To be in control of your building project and have fun doing it, you need realistic expectations of what your house will cost and how much work it will take to make it livable. You will make your home-building experience more efficient, sane, and pleasurable if you follow a logical procedure for turning your ideas into designs and plans.
1. Draw a site plan. Start with the information you have about your land, your needs, and your budget. Draw a map that shows the characteristics of the land and locates important features such as the well, septic system, gardens, and roads. Make overlapping lists of the general features, qualities, functions, and activities you want in your house; then see how they can be combined in different patterns. Include everything. This is not the time to be realistic: Things can be eliminated later if necessary. But underline those activities and features that are central. To me, the layout or plan is the heart of a house design. It largely should dictate the structural system, the heating design, and other features.
2. Make Drawings. It is possible to build a house with few if any drawings. But designing your house will be easier and more thorough if you learn to make and use scale floor plans, elevations, cross sections, and details. Making drawings is not just a way to put ideas on paper. It is a way to develop ideas and make them work for you. Basically, you make a scale drawing, such as a floor plan, and then systematically ask questions about it. Is the sun orientation good? Is the circulation efficient? Does the layout give enough privacy? Then you revise the drawing, until you have solved as many of the problems as possible. This labor may seem excessive when your real interest is not drawing but building, yet every hour you spend drawing will save you five hours of building. You can solve problems in advance on paper and avoid big and costly mistakes later.

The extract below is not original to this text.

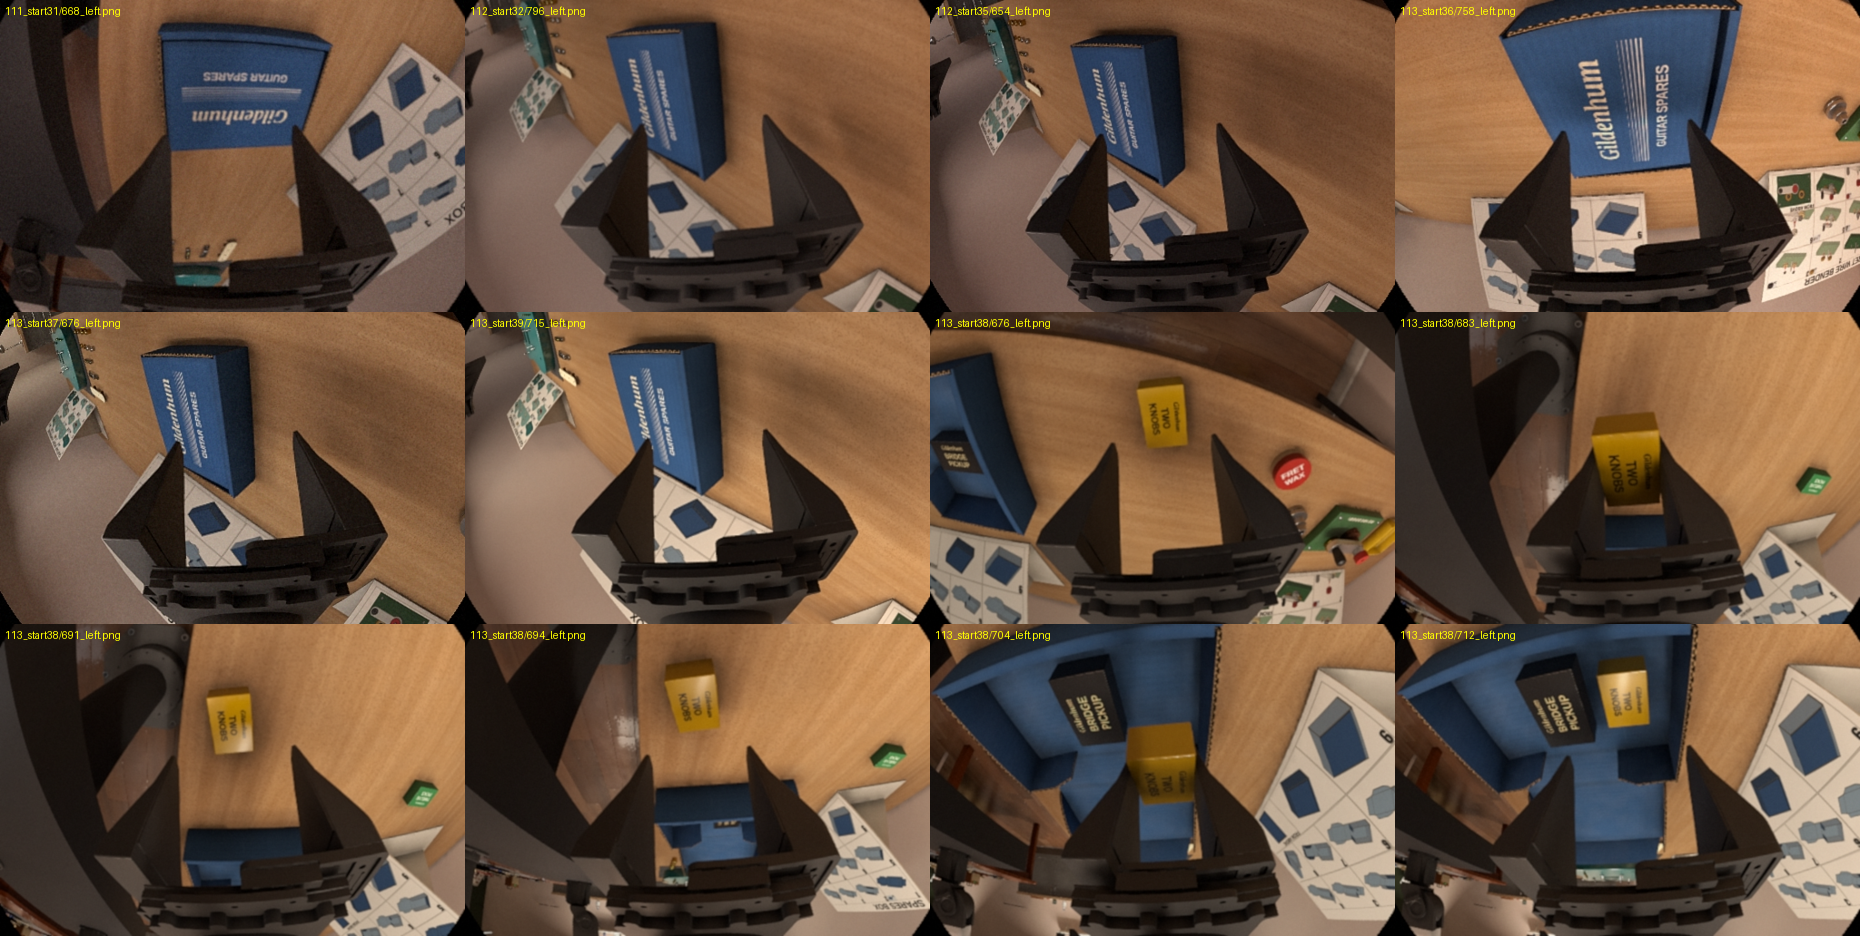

3. Hire the builder and designer early. They should be asked to collaborate from start to finish. My suggested team model is this: During the design phase, the builder is supporting and consulting with the designer, checking costs, and suggesting those details that he or she prefers to execute. Later, the roles reverse: During construction, the designer supports and consults with the builder on detailing and other problems that arise. Other team members, such as an energy consultant, plumber, or electrician, should also be involved early in the process, so they can collaborate with the designer and the contractor. And, of course, as the owner, you are a key team member, whether or not you do any building.